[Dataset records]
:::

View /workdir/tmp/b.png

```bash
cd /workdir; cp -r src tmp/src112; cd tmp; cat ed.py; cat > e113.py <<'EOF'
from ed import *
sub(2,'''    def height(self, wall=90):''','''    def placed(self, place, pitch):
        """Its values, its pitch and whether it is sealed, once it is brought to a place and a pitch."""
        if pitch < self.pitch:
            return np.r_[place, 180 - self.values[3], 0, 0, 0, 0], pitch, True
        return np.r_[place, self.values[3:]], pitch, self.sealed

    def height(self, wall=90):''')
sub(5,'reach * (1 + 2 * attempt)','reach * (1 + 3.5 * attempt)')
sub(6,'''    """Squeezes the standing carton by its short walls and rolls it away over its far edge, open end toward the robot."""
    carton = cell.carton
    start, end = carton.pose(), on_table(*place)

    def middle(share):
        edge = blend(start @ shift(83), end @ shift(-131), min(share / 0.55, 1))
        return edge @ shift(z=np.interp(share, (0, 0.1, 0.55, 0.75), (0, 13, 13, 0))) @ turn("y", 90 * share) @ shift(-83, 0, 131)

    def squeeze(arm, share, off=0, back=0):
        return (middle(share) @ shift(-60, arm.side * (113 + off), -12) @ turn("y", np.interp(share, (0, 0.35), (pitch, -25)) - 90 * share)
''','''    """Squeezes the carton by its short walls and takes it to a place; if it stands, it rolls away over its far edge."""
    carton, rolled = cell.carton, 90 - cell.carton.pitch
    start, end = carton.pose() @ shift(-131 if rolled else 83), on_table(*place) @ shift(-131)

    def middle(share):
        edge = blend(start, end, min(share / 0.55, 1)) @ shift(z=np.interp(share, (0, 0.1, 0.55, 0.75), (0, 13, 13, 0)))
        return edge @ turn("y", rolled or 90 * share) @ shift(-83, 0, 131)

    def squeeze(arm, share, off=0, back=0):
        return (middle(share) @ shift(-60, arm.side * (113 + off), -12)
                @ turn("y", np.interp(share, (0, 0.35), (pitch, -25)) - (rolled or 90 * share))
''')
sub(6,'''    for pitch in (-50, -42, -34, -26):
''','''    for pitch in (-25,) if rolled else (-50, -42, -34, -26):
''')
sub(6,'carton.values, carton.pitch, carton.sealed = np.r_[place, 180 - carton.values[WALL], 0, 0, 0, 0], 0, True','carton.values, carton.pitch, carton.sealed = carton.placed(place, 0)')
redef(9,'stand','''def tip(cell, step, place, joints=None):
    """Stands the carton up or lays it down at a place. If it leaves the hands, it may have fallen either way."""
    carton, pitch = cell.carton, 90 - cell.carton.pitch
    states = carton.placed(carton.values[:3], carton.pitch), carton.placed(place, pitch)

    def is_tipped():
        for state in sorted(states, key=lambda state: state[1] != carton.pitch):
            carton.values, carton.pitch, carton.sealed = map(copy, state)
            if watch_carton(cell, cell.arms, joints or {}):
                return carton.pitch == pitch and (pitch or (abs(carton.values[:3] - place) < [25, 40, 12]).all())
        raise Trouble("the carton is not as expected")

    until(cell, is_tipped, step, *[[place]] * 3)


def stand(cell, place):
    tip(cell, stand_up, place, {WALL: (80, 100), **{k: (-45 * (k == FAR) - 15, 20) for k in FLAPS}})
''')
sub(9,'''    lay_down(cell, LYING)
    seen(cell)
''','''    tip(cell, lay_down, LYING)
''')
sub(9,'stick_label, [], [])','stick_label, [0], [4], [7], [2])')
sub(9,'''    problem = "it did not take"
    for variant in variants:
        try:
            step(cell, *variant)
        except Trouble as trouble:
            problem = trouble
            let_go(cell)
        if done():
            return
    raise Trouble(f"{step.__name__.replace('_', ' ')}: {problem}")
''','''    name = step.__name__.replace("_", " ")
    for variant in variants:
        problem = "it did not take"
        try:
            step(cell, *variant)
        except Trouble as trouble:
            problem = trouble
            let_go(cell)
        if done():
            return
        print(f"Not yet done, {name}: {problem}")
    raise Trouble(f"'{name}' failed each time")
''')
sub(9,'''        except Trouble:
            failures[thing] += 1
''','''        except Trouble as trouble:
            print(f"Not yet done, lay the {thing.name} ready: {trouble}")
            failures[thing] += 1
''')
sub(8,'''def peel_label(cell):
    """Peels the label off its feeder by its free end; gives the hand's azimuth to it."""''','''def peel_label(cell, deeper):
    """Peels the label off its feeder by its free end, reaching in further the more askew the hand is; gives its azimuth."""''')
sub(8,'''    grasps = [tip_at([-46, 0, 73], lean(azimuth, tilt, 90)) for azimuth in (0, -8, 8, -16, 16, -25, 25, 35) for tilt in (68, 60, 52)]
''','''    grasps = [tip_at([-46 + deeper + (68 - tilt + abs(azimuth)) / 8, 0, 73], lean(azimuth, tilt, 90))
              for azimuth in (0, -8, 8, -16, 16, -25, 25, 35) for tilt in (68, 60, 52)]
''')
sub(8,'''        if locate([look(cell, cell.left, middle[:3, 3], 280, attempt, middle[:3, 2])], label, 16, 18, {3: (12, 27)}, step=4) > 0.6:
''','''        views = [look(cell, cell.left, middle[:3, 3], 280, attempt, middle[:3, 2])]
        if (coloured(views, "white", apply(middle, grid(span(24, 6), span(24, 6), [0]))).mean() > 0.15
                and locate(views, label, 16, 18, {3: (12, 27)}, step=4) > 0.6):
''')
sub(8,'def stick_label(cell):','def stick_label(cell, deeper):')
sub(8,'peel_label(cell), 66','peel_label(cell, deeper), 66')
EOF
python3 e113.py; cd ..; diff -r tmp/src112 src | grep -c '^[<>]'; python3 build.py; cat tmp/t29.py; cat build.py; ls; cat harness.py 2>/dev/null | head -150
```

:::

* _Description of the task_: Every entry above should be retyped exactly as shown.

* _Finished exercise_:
View /workdir/tmp/b.png

```bash
cd /workdir; cp -r src tmp/src112; cd tmp; cat ed.py; cat > e113.py <<'EOF'
from ed import *
sub(2,'''    def height(self, wall=90):''','''    def placed(self, place, pitch):
        """Its values, its pitch and whether it is sealed, once it is brought to a place and a pitch."""
        if pitch < self.pitch:
            return np.r_[place, 180 - self.values[3], 0, 0, 0, 0], pitch, True
        return np.r_[place, self.values[3:]], pitch, self.sealed

    def height(self, wall=90):''')
sub(5,'reach * (1 + 2 * attempt)','reach * (1 + 3.5 * attempt)')
sub(6,'''    """Squeezes the standing carton by its short walls and rolls it away over its far edge, open end toward the robot."""
    carton = cell.carton
    start, end = carton.pose(), on_table(*place)

    def middle(share):
        edge = blend(start @ shift(83), end @ shift(-131), min(share / 0.55, 1))
        return edge @ shift(z=np.interp(share, (0, 0.1, 0.55, 0.75), (0, 13, 13, 0))) @ turn("y", 90 * share) @ shift(-83, 0, 131)

    def squeeze(arm, share, off=0, back=0):
        return (middle(share) @ shift(-60, arm.side * (113 + off), -12) @ turn("y", np.interp(share, (0, 0.35), (pitch, -25)) - 90 * share)
''','''    """Squeezes the carton by its short walls and takes it to a place; if it stands, it rolls away over its far edge."""
    carton, rolled = cell.carton, 90 - cell.carton.pitch
    start, end = carton.pose() @ shift(-131 if rolled else 83), on_table(*place) @ shift(-131)

    def middle(share):
        edge = blend(start, end, min(share / 0.55, 1)) @ shift(z=np.interp(share, (0, 0.1, 0.55, 0.75), (0, 13, 13, 0)))
        return edge @ turn("y", rolled or 90 * share) @ shift(-83, 0, 131)

    def squeeze(arm, share, off=0, back=0):
        return (middle(share) @ shift(-60, arm.side * (113 + off), -12)
                @ turn("y", np.interp(share, (0, 0.35), (pitch, -25)) - (rolled or 90 * share))
''')
sub(6,'''    for pitch in (-50, -42, -34, -26):
''','''    for pitch in (-25,) if rolled else (-50, -42, -34, -26):
''')
sub(6,'carton.values, carton.pitch, carton.sealed = np.r_[place, 180 - carton.values[WALL], 0, 0, 0, 0], 0, True','carton.values, carton.pitch, carton.sealed = carton.placed(place, 0)')
redef(9,'stand','''def tip(cell, step, place, joints=None):
    """Stands the carton up or lays it down at a place. If it leaves the hands, it may have fallen either way."""
    carton, pitch = cell.carton, 90 - cell.carton.pitch
    states = carton.placed(carton.values[:3], carton.pitch), carton.placed(place, pitch)

    def is_tipped():
        for state in sorted(states, key=lambda state: state[1] != carton.pitch):
            carton.values, carton.pitch, carton.sealed = map(copy, state)
            if watch_carton(cell, cell.arms, joints or {}):
                return carton.pitch == pitch and (pitch or (abs(carton.values[:3] - place) < [25, 40, 12]).all())
        raise Trouble("the carton is not as expected")

    until(cell, is_tipped, step, *[[place]] * 3)


def stand(cell, place):
    tip(cell, stand_up, place, {WALL: (80, 100), **{k: (-45 * (k == FAR) - 15, 20) for k in FLAPS}})
''')
sub(9,'''    lay_down(cell, LYING)
    seen(cell)
''','''    tip(cell, lay_down, LYING)
''')
sub(9,'stick_label, [], [])','stick_label, [0], [4], [7], [2])')
sub(9,'''    problem = "it did not take"
    for variant in variants:
        try:
            step(cell, *variant)
        except Trouble as trouble:
            problem = trouble
            let_go(cell)
        if done():
            return
    raise Trouble(f"{step.__name__.replace('_', ' ')}: {problem}")
''','''    name = step.__name__.replace("_", " ")
    for variant in variants:
        problem = "it did not take"
        try:
            step(cell, *variant)
        except Trouble as trouble:
            problem = trouble
            let_go(cell)
        if done():
            return
        print(f"Not yet done, {name}: {problem}")
    raise Trouble(f"'{name}' failed each time")
''')
sub(9,'''        except Trouble:
            failures[thing] += 1
''','''        except Trouble as trouble:
            print(f"Not yet done, lay the {thing.name} ready: {trouble}")
            failures[thing] += 1
''')
sub(8,'''def peel_label(cell):
    """Peels the label off its feeder by its free end; gives the hand's azimuth to it."""''','''def peel_label(cell, deeper):
    """Peels the label off its feeder by its free end, reaching in further the more askew the hand is; gives its azimuth."""''')
sub(8,'''    grasps = [tip_at([-46, 0, 73], lean(azimuth, tilt, 90)) for azimuth in (0, -8, 8, -16, 16, -25, 25, 35) for tilt in (68, 60, 52)]
''','''    grasps = [tip_at([-46 + deeper + (68 - tilt + abs(azimuth)) / 8, 0, 73], lean(azimuth, tilt, 90))
              for azimuth in (0, -8, 8, -16, 16, -25, 25, 35) for tilt in (68, 60, 52)]
''')
sub(8,'''        if locate([look(cell, cell.left, middle[:3, 3], 280, attempt, middle[:3, 2])], label, 16, 18, {3: (12, 27)}, step=4) > 0.6:
''','''        views = [look(cell, cell.left, middle[:3, 3], 280, attempt, middle[:3, 2])]
        if (coloured(views, "white", apply(middle, grid(span(24, 6), span(24, 6), [0]))).mean() > 0.15
                and locate(views, label, 16, 18, {3: (12, 27)}, step=4) > 0.6):
''')
sub(8,'def stick_label(cell):','def stick_label(cell, deeper):')
sub(8,'peel_label(cell), 66','peel_label(cell, deeper), 66')
EOF
python3 e113.py; cd ..; diff -r tmp/src112 src | grep -c '^[<>]'; python3 build.py; cat tmp/t29.py; cat build.py; ls; cat harness.py 2>/dev/null | head -150
```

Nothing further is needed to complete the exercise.